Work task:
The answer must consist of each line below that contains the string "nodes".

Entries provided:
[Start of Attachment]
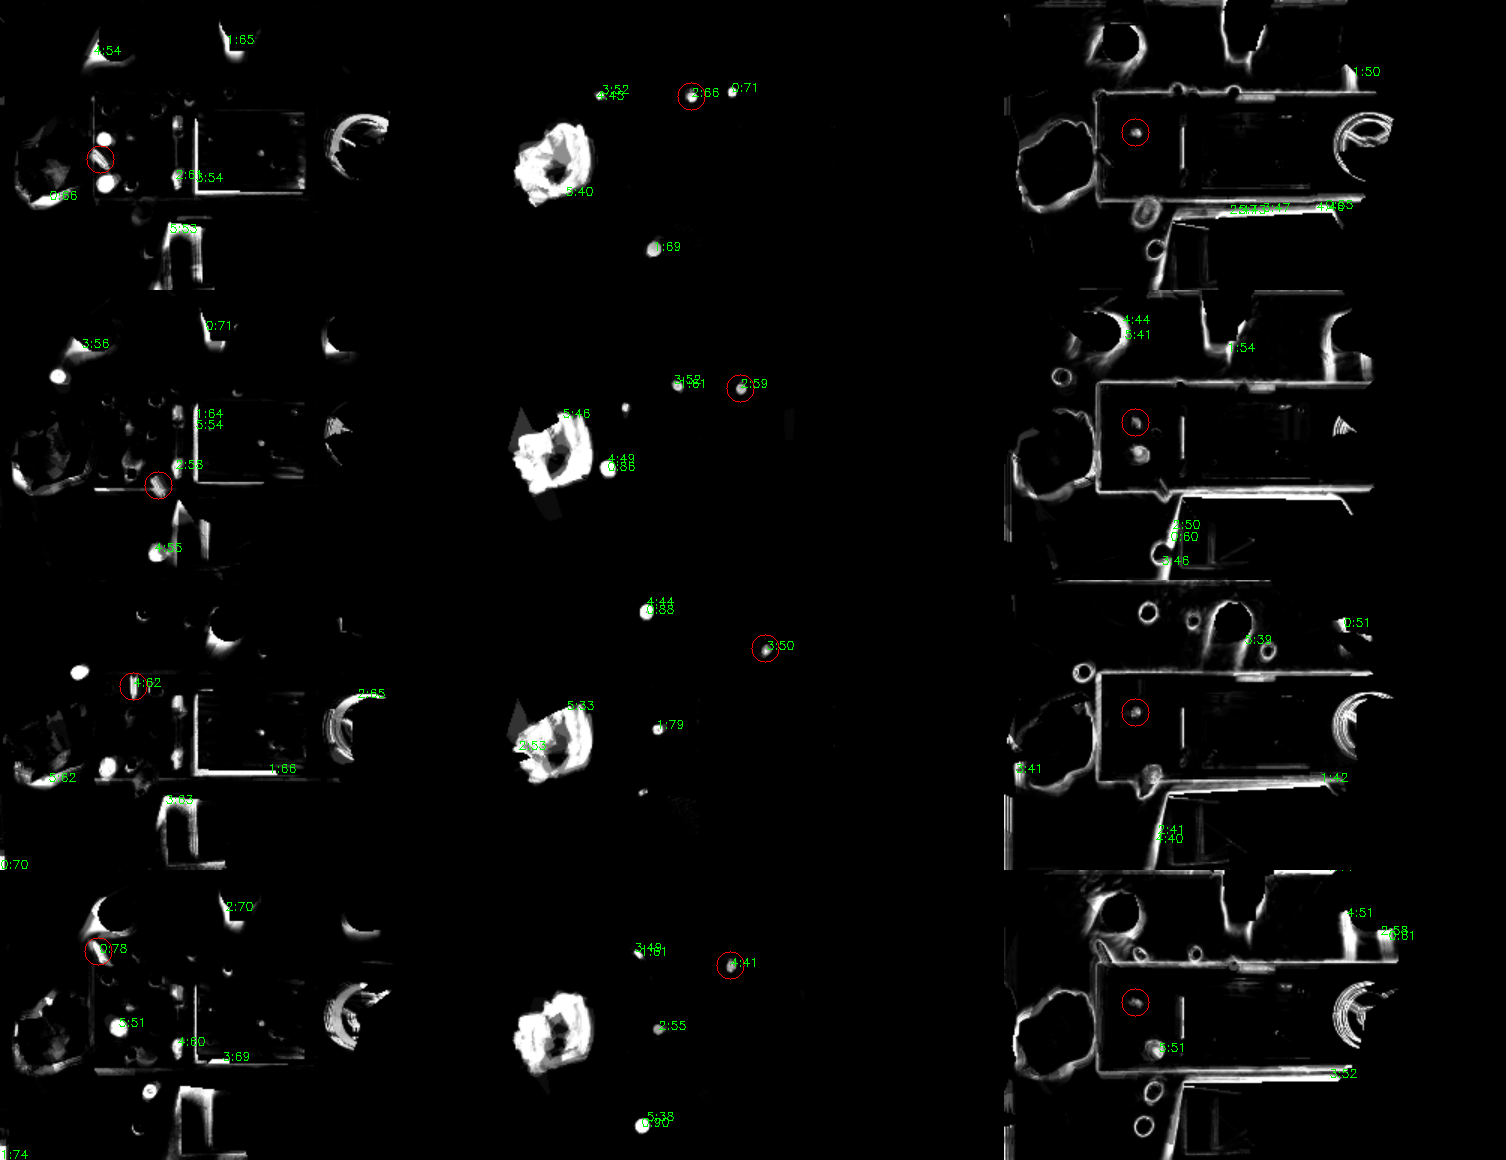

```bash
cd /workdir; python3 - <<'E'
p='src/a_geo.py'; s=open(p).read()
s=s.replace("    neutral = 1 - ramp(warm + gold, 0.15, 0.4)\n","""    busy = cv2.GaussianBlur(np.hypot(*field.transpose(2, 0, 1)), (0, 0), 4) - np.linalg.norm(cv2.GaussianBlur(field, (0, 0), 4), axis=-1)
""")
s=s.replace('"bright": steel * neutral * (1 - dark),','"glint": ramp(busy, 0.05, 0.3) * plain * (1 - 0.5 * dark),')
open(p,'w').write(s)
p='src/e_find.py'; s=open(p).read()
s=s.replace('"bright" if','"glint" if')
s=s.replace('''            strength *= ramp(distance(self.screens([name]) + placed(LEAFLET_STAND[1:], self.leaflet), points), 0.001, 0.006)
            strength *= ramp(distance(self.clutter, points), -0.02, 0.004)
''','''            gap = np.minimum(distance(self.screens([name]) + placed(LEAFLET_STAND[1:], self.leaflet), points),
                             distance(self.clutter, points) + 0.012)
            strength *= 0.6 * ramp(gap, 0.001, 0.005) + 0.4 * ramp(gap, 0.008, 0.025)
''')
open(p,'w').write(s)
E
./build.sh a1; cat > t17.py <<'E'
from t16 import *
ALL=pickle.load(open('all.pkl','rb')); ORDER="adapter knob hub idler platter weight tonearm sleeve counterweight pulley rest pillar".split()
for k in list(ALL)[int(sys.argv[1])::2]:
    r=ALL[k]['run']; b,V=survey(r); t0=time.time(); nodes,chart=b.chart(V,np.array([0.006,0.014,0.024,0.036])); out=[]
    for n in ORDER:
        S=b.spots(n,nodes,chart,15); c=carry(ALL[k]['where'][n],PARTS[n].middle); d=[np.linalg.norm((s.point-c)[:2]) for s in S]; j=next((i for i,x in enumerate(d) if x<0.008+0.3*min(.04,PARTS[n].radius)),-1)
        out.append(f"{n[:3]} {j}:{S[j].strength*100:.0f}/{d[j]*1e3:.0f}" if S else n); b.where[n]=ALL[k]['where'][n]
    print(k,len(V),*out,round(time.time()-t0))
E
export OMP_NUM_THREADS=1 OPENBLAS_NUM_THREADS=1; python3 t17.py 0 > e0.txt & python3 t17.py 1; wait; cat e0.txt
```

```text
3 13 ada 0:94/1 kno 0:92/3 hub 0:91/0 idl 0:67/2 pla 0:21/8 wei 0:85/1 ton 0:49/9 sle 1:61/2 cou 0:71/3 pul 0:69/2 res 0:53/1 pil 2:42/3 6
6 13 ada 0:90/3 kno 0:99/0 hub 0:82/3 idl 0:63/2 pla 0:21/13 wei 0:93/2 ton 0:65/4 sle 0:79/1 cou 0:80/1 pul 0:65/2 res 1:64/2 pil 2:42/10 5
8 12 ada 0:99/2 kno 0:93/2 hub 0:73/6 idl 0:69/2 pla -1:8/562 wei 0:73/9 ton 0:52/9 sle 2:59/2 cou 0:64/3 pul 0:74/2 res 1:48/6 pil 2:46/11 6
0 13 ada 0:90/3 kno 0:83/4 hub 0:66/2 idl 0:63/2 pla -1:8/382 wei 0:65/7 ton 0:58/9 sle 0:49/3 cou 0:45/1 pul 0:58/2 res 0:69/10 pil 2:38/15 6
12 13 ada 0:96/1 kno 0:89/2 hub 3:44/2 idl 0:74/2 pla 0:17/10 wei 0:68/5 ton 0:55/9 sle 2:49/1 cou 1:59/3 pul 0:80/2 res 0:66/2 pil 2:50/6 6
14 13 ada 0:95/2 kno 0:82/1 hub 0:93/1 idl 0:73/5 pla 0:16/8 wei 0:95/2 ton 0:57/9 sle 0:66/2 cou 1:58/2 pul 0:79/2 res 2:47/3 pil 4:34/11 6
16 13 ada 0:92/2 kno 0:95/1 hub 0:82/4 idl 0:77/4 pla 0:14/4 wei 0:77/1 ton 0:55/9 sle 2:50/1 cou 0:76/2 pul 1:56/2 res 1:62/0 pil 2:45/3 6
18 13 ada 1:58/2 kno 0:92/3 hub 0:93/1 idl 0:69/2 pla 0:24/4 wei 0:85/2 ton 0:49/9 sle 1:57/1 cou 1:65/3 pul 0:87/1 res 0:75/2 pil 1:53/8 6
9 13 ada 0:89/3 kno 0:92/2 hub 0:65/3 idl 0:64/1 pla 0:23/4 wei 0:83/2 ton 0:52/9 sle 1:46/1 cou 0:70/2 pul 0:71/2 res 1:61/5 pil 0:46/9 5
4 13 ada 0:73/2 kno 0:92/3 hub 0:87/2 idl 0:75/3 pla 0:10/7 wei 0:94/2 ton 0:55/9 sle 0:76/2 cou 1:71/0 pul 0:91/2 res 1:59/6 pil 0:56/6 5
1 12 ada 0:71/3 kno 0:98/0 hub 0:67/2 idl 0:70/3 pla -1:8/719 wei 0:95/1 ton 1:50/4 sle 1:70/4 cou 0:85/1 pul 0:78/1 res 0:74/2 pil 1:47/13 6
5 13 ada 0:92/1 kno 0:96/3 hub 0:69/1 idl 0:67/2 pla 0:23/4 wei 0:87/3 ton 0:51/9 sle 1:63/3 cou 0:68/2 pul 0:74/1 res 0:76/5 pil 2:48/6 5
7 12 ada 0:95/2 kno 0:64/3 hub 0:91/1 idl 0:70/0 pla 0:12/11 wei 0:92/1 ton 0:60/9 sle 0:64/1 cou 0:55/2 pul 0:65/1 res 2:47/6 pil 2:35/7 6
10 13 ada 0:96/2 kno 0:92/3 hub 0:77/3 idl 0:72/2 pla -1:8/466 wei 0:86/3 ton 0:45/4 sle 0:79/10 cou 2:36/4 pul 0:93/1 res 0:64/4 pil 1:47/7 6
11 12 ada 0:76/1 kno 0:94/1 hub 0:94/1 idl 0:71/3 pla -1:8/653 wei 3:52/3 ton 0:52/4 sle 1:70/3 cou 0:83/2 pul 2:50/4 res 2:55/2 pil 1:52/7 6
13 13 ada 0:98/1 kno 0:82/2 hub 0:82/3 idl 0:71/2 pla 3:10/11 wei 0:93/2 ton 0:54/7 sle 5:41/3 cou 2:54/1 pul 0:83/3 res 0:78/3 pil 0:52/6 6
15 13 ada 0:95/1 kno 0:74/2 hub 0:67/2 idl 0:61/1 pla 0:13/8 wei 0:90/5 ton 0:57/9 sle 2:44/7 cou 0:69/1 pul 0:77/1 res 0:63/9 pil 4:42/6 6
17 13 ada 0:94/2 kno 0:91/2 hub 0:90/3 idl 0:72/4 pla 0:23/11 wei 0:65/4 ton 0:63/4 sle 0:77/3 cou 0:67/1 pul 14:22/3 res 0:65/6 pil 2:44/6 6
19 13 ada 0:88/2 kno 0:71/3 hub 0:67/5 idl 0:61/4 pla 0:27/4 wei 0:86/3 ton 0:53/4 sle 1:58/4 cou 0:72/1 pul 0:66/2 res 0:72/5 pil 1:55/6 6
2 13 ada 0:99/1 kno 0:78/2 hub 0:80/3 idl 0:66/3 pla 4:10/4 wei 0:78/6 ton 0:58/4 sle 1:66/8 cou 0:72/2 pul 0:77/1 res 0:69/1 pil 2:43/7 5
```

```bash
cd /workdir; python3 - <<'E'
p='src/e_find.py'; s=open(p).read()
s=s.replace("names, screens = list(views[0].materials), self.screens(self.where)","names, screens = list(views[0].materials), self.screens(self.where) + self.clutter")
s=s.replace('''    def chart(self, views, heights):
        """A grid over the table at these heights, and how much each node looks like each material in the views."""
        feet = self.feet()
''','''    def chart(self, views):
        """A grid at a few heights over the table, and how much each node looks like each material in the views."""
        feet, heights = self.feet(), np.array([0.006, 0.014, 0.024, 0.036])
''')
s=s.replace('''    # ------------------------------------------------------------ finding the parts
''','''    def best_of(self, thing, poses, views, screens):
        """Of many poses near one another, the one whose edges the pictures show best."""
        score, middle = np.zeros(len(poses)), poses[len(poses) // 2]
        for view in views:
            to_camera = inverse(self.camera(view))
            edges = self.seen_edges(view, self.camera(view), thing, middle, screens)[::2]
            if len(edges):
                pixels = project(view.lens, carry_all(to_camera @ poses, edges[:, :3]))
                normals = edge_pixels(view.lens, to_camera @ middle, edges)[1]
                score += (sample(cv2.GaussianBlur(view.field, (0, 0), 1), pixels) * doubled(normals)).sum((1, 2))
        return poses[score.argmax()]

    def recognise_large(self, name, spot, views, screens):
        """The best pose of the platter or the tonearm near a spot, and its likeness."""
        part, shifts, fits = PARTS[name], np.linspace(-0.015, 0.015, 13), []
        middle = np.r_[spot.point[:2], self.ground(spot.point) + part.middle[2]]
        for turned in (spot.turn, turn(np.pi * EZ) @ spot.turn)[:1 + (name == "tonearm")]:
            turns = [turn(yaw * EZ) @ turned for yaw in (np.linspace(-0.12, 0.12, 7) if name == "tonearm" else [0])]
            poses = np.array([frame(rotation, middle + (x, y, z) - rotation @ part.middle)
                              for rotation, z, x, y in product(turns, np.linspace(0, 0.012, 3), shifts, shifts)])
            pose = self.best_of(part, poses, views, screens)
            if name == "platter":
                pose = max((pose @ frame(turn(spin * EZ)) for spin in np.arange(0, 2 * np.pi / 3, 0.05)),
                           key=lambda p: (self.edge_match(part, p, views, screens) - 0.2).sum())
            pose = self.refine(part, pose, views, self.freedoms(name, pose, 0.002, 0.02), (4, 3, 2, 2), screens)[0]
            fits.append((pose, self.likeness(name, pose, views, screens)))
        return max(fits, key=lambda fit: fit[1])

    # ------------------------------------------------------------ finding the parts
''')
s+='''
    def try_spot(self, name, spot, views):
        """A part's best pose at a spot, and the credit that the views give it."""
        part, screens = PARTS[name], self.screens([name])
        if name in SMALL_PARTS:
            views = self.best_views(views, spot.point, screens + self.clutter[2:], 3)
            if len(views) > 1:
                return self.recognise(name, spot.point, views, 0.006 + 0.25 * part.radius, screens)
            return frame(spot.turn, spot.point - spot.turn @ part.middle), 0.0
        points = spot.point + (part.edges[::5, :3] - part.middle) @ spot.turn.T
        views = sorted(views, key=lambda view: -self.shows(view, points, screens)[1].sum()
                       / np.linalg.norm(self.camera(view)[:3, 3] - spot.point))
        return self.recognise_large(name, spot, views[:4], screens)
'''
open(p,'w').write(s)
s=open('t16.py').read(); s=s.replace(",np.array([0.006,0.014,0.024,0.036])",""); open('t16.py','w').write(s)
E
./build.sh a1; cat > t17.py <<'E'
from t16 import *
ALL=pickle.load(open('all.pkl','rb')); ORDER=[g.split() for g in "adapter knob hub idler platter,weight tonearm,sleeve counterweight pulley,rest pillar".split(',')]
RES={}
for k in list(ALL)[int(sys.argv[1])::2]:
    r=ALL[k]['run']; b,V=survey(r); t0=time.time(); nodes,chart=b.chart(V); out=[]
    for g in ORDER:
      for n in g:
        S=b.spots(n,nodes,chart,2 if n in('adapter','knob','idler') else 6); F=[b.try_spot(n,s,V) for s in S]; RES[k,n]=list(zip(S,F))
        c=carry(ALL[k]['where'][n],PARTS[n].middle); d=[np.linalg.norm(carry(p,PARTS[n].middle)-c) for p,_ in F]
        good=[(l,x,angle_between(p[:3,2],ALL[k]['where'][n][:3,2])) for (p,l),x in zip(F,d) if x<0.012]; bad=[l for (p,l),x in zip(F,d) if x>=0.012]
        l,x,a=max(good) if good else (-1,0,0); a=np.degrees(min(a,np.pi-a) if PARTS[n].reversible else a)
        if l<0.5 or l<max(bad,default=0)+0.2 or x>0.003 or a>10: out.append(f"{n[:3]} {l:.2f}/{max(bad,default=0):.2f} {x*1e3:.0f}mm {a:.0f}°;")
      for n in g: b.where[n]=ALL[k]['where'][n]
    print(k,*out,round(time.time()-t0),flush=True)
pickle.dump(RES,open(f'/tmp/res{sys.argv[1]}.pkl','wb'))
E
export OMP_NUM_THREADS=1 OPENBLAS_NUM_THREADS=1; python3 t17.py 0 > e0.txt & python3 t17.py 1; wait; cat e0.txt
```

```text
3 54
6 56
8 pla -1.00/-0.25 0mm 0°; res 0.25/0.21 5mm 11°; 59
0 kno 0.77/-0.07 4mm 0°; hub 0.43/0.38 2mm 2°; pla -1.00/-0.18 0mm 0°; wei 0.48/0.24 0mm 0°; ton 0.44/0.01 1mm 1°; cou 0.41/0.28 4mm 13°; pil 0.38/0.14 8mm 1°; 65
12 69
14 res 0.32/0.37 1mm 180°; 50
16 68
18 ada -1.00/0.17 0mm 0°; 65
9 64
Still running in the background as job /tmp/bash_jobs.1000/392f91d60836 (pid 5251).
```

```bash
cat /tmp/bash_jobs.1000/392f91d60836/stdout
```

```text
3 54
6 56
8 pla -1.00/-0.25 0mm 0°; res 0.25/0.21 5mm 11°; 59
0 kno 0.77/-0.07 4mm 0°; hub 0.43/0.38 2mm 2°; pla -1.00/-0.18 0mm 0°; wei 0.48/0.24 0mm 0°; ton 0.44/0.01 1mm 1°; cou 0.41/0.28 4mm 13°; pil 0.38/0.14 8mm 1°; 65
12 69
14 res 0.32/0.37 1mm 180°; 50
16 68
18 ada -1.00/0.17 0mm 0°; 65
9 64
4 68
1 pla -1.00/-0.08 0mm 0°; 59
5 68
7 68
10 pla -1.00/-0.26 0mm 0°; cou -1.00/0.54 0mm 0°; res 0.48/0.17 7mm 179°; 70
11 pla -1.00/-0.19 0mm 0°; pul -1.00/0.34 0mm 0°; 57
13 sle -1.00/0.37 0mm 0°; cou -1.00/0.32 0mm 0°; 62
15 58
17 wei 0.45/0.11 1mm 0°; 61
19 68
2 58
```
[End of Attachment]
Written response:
    r=ALL[k]['run']; b,V=survey(r); t0=time.time(); nodes,chart=b.chart(V,np.array([0.006,0.014,0.024,0.036])); out=[]
        S=b.spots(n,nodes,chart,15); c=carry(ALL[k]['where'][n],PARTS[n].middle); d=[np.linalg.norm((s.point-c)[:2]) for s in S]; j=next((i for i,x in enumerate(d) if x<0.008+0.3*min(.04,PARTS[n].radius)),-1)
    r=ALL[k]['run']; b,V=survey(r); t0=time.time(); nodes,chart=b.chart(V); out=[]
        S=b.spots(n,nodes,chart,2 if n in('adapter','knob','idler') else 6); F=[b.try_spot(n,s,V) for s in S]; RES[k,n]=list(zip(S,F))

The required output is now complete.